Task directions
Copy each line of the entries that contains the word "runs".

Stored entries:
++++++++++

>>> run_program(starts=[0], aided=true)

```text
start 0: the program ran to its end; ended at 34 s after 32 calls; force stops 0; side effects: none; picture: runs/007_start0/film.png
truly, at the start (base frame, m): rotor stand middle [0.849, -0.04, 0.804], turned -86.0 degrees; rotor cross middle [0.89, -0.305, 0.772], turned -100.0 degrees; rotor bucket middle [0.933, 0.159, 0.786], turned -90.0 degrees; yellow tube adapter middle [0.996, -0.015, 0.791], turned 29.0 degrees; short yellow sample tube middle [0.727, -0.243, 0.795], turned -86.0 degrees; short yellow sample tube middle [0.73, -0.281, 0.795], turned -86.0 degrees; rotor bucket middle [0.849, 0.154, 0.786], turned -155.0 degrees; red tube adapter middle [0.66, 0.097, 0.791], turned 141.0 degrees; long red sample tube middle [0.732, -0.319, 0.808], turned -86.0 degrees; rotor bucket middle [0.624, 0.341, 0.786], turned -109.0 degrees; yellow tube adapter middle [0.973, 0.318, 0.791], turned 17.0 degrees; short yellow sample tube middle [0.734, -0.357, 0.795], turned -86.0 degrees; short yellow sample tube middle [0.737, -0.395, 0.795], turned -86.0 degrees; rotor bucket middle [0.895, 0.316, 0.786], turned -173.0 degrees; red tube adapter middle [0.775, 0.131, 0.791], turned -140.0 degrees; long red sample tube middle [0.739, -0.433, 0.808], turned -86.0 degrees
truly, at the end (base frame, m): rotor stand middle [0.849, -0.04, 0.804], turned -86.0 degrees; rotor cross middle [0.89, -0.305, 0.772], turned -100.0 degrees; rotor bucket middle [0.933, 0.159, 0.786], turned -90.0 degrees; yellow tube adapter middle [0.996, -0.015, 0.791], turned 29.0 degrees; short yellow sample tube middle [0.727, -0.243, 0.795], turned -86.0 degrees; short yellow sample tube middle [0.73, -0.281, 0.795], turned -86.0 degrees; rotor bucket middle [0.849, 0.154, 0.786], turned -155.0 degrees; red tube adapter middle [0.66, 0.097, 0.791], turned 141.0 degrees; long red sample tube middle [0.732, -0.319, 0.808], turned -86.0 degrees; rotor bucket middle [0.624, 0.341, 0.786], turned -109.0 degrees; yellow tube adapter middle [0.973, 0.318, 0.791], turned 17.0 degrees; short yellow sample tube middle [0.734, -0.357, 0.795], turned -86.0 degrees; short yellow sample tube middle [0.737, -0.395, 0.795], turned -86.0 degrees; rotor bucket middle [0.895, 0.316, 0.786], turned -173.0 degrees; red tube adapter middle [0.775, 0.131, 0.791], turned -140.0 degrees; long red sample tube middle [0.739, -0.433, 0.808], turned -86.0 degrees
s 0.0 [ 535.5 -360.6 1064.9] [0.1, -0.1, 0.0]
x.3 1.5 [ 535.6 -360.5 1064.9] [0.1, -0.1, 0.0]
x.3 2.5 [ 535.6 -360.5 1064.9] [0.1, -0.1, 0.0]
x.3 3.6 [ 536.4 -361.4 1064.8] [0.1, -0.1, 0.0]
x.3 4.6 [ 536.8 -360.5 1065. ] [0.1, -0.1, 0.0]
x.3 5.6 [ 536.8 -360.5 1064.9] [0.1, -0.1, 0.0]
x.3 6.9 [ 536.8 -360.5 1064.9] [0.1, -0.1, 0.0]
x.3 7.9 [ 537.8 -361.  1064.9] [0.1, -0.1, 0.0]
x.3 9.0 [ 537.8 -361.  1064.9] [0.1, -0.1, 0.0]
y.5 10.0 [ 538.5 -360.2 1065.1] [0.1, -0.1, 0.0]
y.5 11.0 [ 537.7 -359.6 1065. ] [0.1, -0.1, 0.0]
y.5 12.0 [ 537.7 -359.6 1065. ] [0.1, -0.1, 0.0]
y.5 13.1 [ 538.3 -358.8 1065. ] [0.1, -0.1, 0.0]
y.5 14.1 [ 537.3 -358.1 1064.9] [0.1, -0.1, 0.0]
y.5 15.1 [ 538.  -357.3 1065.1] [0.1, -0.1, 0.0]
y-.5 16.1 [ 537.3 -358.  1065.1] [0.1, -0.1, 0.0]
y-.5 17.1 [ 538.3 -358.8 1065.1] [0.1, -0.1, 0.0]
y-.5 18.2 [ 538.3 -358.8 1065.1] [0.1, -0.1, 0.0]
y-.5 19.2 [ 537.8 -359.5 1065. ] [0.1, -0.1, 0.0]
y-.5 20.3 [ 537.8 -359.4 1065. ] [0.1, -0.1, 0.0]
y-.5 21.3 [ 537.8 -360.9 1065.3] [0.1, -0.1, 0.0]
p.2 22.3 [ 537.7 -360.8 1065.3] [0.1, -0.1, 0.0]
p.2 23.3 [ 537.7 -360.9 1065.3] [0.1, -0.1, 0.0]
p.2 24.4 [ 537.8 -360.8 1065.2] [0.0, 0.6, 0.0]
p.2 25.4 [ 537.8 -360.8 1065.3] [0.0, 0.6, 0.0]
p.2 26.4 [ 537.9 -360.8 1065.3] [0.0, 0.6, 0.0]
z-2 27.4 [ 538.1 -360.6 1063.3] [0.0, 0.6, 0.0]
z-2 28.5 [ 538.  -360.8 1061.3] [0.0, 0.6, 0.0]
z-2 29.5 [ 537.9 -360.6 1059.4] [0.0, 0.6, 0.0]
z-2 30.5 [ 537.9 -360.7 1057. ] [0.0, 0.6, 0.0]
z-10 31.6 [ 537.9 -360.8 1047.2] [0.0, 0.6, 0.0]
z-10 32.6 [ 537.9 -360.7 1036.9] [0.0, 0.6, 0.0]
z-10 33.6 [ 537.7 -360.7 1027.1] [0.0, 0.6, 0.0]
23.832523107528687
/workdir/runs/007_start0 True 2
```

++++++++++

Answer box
start 0: the program ran to its end; ended at 34 s after 32 calls; force stops 0; side effects: none; picture: runs/007_start0/film.png
/workdir/runs/007_start0 True 2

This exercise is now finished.